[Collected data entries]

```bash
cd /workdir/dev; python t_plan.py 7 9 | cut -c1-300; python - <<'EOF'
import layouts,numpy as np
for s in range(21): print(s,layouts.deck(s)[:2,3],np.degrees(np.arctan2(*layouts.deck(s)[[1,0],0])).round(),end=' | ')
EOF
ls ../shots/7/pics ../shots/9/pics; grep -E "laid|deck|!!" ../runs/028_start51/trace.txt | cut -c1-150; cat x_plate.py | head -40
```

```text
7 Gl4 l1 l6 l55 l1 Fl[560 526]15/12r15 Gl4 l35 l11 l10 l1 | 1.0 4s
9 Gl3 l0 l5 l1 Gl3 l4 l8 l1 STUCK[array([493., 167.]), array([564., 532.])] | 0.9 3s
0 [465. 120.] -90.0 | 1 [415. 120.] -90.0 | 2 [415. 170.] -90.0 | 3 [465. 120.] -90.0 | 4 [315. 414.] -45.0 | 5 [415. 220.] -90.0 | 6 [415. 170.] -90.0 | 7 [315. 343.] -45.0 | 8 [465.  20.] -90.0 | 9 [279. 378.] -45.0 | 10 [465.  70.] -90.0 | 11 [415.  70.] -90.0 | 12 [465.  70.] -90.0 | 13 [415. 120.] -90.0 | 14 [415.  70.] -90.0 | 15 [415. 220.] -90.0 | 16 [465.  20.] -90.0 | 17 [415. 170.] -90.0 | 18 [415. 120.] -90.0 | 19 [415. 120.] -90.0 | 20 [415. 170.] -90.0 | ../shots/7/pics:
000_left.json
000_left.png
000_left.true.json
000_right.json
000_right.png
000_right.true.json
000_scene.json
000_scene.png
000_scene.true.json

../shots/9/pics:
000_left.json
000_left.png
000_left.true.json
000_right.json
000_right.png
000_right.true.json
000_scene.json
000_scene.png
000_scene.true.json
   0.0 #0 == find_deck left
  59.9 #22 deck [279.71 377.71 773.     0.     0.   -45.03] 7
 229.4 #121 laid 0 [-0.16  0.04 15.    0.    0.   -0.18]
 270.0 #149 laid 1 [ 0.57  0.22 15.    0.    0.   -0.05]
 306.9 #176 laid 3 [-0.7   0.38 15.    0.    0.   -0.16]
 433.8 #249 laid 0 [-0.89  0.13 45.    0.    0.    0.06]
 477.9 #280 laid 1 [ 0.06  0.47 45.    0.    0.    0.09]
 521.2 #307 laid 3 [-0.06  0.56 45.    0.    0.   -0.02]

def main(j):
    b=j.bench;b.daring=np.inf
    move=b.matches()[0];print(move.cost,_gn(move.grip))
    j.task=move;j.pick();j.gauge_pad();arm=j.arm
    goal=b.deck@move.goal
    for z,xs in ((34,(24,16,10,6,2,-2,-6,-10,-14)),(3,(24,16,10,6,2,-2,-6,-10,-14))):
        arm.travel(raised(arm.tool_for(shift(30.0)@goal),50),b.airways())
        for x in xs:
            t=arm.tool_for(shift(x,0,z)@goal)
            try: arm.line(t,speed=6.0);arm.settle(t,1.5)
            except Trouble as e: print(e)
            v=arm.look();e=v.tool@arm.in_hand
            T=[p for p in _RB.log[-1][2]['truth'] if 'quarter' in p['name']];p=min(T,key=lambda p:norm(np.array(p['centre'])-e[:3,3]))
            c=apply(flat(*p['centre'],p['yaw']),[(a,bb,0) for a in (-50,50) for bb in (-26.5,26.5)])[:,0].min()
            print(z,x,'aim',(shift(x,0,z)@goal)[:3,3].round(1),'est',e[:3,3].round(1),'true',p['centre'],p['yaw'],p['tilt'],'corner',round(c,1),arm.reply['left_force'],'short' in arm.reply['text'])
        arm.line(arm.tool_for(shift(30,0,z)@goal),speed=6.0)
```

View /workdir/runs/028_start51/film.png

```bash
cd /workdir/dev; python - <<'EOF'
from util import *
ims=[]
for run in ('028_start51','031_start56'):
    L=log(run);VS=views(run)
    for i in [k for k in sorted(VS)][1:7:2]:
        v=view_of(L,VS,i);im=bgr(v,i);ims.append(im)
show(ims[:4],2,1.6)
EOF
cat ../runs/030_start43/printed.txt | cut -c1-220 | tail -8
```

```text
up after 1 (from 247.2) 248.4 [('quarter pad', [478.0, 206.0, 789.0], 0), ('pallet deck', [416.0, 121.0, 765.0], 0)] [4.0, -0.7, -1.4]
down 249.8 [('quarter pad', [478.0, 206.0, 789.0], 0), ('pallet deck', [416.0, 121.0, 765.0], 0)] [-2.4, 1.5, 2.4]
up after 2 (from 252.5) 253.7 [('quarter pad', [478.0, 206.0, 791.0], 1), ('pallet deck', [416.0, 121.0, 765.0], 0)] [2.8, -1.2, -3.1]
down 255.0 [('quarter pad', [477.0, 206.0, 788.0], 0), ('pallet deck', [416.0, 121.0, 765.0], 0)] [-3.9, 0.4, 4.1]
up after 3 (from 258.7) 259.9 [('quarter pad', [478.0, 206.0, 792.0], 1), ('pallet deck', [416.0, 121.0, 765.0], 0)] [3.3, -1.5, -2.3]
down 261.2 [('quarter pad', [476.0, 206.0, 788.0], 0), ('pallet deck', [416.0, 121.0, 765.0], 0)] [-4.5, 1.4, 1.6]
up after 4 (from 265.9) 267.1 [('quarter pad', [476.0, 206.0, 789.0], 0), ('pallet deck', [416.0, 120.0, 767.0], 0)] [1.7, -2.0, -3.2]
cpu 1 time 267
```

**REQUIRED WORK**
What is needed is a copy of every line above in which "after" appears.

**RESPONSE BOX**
up after 1 (from 247.2) 248.4 [('quarter pad', [478.0, 206.0, 789.0], 0), ('pallet deck', [416.0, 121.0, 765.0], 0)] [4.0, -0.7, -1.4]
up after 2 (from 252.5) 253.7 [('quarter pad', [478.0, 206.0, 791.0], 1), ('pallet deck', [416.0, 121.0, 765.0], 0)] [2.8, -1.2, -3.1]
up after 3 (from 258.7) 259.9 [('quarter pad', [478.0, 206.0, 792.0], 1), ('pallet deck', [416.0, 121.0, 765.0], 0)] [3.3, -1.5, -2.3]
up after 4 (from 265.9) 267.1 [('quarter pad', [476.0, 206.0, 789.0], 0), ('pallet deck', [416.0, 120.0, 767.0], 0)] [1.7, -2.0, -3.2]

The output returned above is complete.